Dalam pergaulan sehari-hari, amat mudah kita temukan para pria yang menahan-nahan atau menunda-nunda pernikahannya walaupun usia mereka suda...
Dalam pergaulan sehari-hari, amat mudah kita temukan para pria yang menahan-nahan atau menunda-nunda pernikahannya walaupun usia mereka sudah di atas kepala empat. Beragam alasan mereka berikan; beginilah, begitulah, yang intinya sama: belum menemukan kecocokan. Tanpa terkecuali di kalangan pria yang sudah berinteraksi dalam dunia dakwah, mereka juga enggan menyegerakan pernikahan betapapun sudah paham makna dan manfaatnya kewajiban berumah tangga.

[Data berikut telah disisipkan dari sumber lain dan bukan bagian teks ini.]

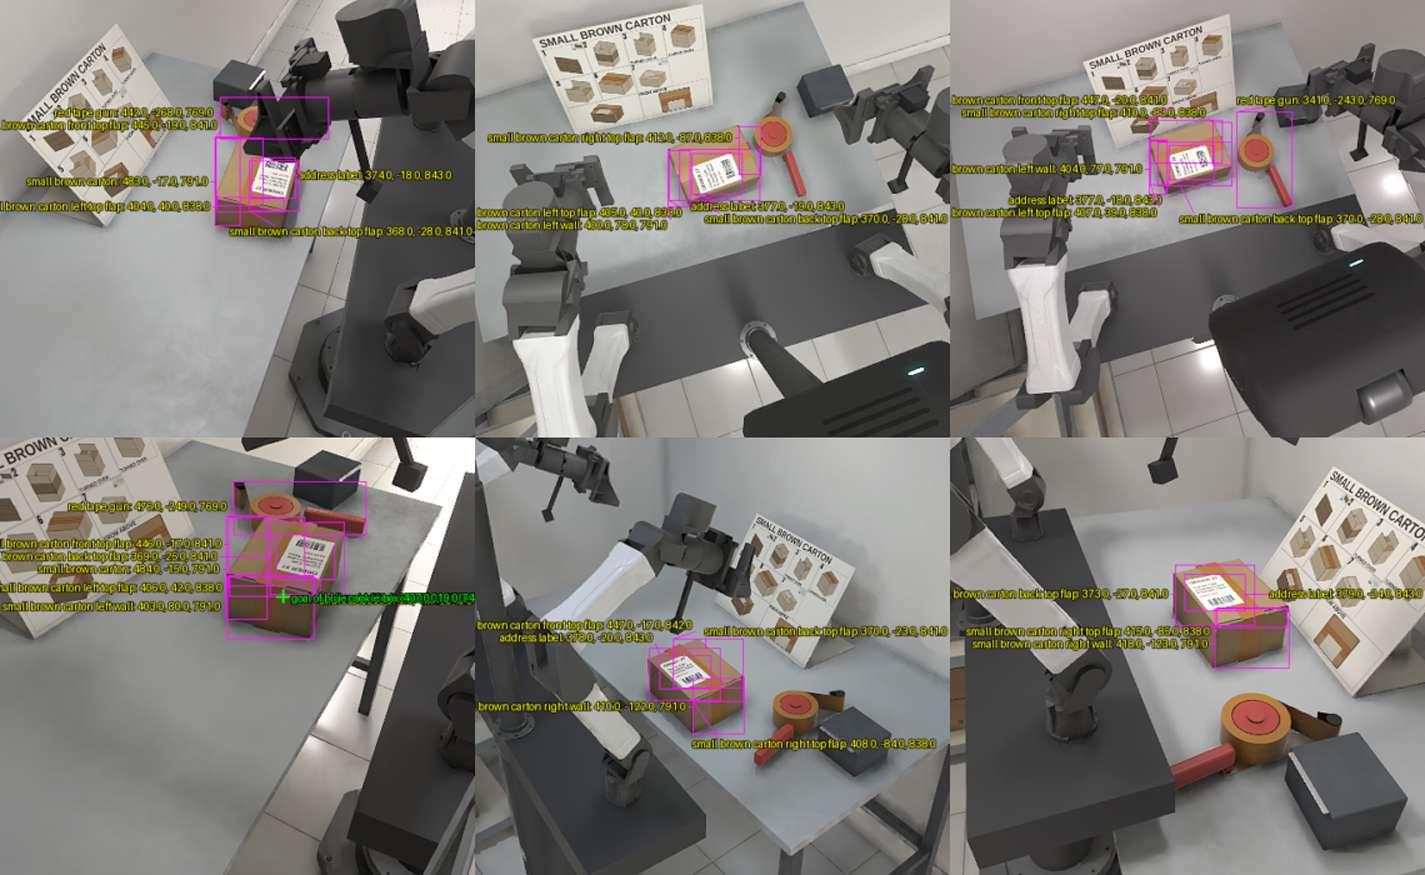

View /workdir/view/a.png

Kecocokan bagi pria, termasuk para ikhwan (sebutan bagi pria yang berinteraksi dalam dakwah), berarti akan ada sekian ratus alasan untuk tidak bergegas menggenapkan agamanya. Status bujangannya masih dibiarkan terpampang sekalipun dirinya sering disindir di mana-mana oleh banyak rekan dan relasi.
Padahal, kecocokan itu relatif, bisa dibicarakan dengan pikiran dan hati jernih pula. Akal dan hati bisa berdialog untuk merumuskan kecocokan bagaimana yang sesuai dengan kebutuhan. Jangan sampai, kecocokan itu berarti sekian ratus daftar keinginan; bukan kebutuhan. Tentu berbeda antara keinginan dan kebutuhan ini. Boleh jadi si pria mengingini perempuan seperti Oki Setiana Dewi, tapi persoalannya adalah apakah selebritas ini tepat seperti kebutuhan si pria di masa-masa mendatang?

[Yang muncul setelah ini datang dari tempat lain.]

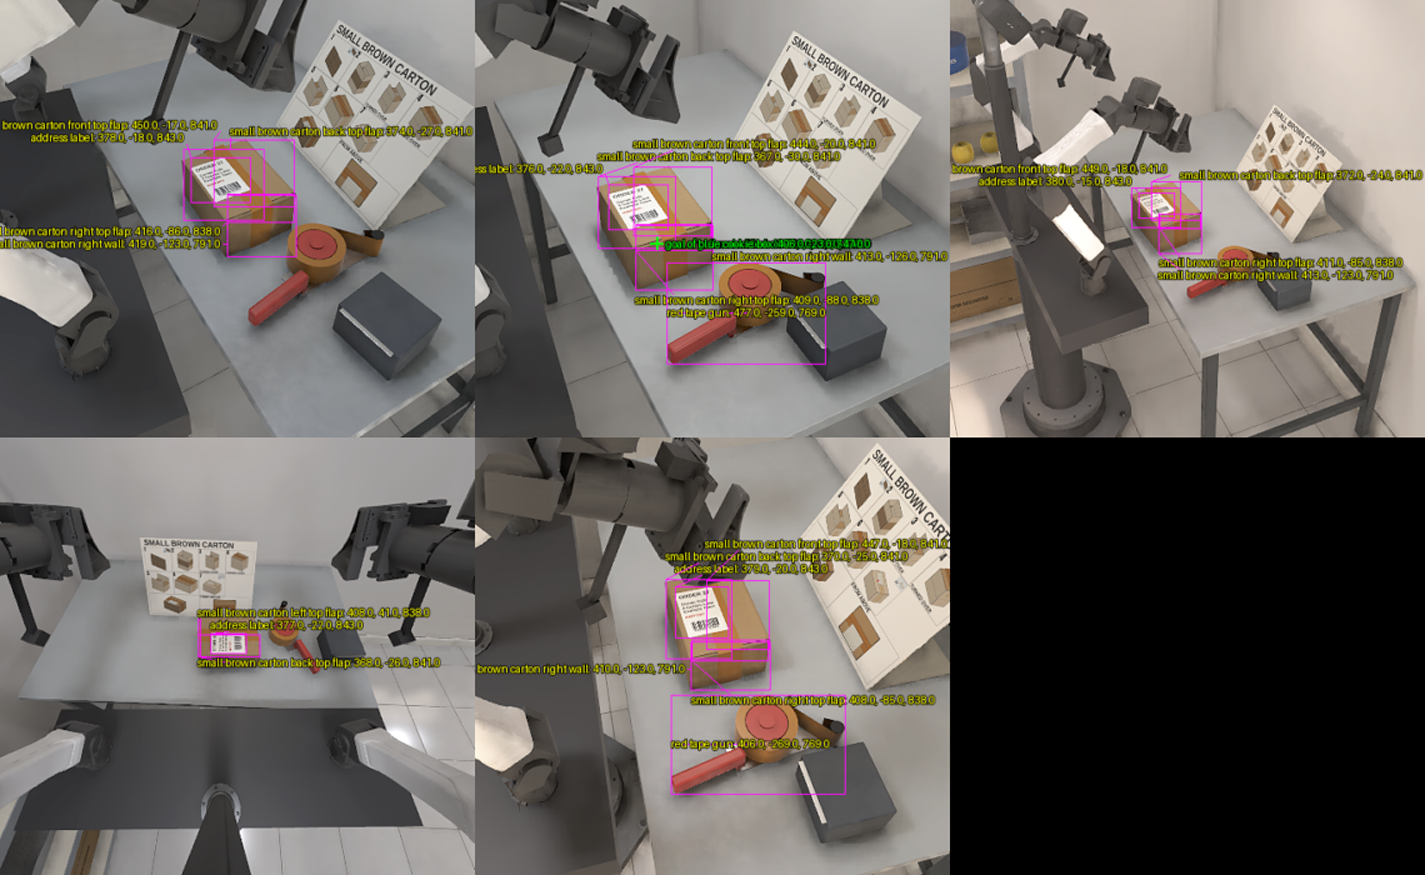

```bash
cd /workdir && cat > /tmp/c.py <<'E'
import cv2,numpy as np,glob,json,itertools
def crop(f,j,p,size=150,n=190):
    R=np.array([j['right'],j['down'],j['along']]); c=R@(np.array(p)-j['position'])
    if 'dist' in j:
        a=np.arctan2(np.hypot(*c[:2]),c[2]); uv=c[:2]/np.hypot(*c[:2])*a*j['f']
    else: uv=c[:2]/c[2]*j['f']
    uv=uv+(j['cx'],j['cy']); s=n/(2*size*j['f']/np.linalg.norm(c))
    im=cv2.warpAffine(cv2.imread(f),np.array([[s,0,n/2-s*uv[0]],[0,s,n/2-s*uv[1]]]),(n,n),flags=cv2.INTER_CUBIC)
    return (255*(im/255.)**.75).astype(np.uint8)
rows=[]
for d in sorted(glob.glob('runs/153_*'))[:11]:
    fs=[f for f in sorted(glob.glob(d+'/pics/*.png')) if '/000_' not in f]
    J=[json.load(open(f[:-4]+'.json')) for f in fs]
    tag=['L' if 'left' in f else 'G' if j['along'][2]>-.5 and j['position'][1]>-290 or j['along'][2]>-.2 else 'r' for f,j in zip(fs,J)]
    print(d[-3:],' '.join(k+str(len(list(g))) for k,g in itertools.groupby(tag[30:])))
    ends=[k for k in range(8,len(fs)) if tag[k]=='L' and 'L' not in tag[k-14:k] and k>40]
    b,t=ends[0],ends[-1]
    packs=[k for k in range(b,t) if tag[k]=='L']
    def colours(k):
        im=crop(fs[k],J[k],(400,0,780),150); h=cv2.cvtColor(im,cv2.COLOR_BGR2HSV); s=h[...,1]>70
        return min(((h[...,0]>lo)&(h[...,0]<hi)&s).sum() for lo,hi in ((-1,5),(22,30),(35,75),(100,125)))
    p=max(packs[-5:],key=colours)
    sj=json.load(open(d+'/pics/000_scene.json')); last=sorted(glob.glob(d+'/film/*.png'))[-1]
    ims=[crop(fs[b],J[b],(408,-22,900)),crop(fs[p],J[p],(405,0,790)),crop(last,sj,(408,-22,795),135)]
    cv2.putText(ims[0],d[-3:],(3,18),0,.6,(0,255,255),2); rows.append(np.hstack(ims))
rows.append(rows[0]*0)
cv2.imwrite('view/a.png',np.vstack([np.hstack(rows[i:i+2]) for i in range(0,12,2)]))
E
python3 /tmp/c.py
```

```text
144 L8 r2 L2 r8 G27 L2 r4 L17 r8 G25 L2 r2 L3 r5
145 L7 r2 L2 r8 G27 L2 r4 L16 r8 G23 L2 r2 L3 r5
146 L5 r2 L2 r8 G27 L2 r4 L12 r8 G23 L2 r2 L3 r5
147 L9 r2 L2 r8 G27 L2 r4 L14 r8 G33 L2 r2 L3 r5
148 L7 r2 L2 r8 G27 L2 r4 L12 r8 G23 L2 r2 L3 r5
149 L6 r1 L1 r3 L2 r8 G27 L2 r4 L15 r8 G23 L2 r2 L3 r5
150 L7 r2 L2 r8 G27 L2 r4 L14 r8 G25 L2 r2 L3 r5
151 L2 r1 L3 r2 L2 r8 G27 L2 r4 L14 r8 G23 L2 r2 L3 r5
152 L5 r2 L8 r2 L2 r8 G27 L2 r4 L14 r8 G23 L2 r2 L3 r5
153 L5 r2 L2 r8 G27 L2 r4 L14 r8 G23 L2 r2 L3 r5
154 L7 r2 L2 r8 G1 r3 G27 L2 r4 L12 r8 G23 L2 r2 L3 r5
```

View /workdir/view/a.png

Alasan menunda hingga usia berkarat pada pria sering kali berkaitan dengan memori. Ya, kenangan indah pada seseorang (perempuan) di masa lalu. Saya pribadi kerap mendapati ini; mulai dari teman, relasi, bahkan keluarga sendiri. Ingatan pada ‘mantan’ begitu kuat melekat hingga menghempaskan kekinian yang harusnya dihadapi dengan bijak. Lucunya, di antara ‘mantan’ itu ada yang baru sekadar mengagumi. Belum ada status apa pun!
Seorang relasi masih setia dalam kesendiriannya meski sudah berumur dekati kepala lima. Usut punya usut, ia pernah ‘dikecewakan’ pada akhwat yang ‘lari’ darinya saat taaruf. Si akhwat memilih pria lain. Padahal, putusan si akhwat bukan terbilang pengkhianatan, alias masih dalam batasan syar’i. Walau begitu, relasi saya ini masih terus terngiang dengan sang ‘mantan’ hingga berpuluh kali banyak orang menawarkan pengganti, ia bergeming.

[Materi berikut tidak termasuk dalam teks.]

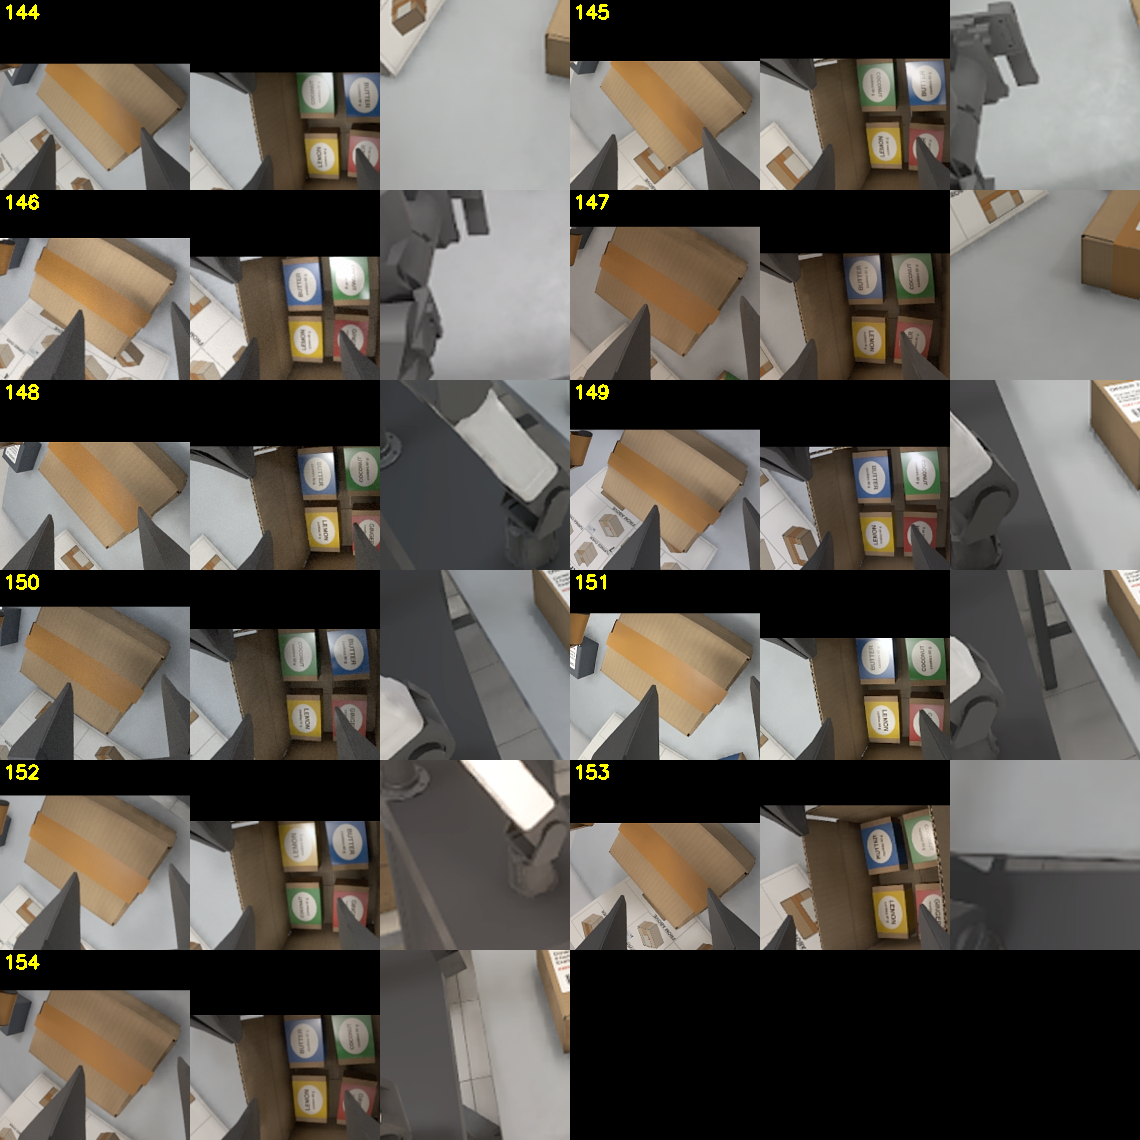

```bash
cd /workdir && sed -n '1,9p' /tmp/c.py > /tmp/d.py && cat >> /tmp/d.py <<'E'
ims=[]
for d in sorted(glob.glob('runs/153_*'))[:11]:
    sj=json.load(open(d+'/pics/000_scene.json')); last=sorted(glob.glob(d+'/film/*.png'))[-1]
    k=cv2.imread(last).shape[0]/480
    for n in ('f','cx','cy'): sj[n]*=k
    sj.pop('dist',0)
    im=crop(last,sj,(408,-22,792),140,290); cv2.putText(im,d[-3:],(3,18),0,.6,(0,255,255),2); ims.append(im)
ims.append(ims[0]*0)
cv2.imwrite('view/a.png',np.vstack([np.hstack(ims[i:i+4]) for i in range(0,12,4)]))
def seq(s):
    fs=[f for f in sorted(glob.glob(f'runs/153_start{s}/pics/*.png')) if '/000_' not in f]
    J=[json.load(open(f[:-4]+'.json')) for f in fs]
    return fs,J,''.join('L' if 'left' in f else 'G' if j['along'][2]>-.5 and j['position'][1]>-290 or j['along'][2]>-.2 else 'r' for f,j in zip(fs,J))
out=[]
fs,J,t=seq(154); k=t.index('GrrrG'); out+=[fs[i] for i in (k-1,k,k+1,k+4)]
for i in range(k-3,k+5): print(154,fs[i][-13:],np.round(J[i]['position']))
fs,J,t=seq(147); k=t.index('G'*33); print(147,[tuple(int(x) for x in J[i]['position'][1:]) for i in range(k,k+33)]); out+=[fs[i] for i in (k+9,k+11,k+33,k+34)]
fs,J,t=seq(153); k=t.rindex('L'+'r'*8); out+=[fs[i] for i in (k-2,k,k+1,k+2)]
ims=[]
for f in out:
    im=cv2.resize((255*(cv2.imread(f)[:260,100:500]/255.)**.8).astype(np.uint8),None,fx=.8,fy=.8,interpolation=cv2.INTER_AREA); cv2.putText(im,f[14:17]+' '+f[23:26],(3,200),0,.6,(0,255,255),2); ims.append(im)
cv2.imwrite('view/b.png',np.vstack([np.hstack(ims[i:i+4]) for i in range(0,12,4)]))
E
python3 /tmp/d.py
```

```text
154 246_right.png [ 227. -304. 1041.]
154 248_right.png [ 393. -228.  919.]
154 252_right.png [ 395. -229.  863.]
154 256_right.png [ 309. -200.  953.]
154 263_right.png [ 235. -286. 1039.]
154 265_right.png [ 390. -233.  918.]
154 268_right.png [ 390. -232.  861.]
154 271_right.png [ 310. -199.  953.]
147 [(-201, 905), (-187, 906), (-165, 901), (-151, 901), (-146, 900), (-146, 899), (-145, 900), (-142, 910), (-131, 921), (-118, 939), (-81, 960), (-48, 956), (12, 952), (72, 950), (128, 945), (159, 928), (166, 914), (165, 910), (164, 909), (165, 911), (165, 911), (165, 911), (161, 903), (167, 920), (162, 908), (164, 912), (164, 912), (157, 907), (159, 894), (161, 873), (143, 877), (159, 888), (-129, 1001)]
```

Pada pria yang menunda pernikahan memang kerap bayangan berkesan terhadap sosok perempuan tertentu mampu membiaskan kapasitas dirinya. Yang ditawarkan selaku ‘pengganti’ kerap banyak yang—secara objektif—jauh lebih di atas sosok ‘mantan’ yang diingati terus-menerus. Namun, karena akal dan hati diselubungi memori bercampur nafsu tanpa tersadari, jadilah kesendirian bak sebuah kepahlawanan.
Pria-pria ‘setia’ dengan bayangan memang kudu dikasihani. Mereka masih larut hidup dalam ingatan masa lalu. Hari esoknya bisa positif, kecuali dalam asmara. Asmara tinggal bab yang hilang lantaran ia frustrasi tiadanya sosok pengganti sang ‘mantan’. Asa yang berlebih pada para pria dewasa ini sesungguhnya sebentuk kesetiaan yang fatamorgana. Kesetiaan yang dimelankoliskan seolah dirinya pria yang paling pantas mendampinginya. Seolah dirinya paling setia dan layak melindungi perempuan tercinta yang dianganinya.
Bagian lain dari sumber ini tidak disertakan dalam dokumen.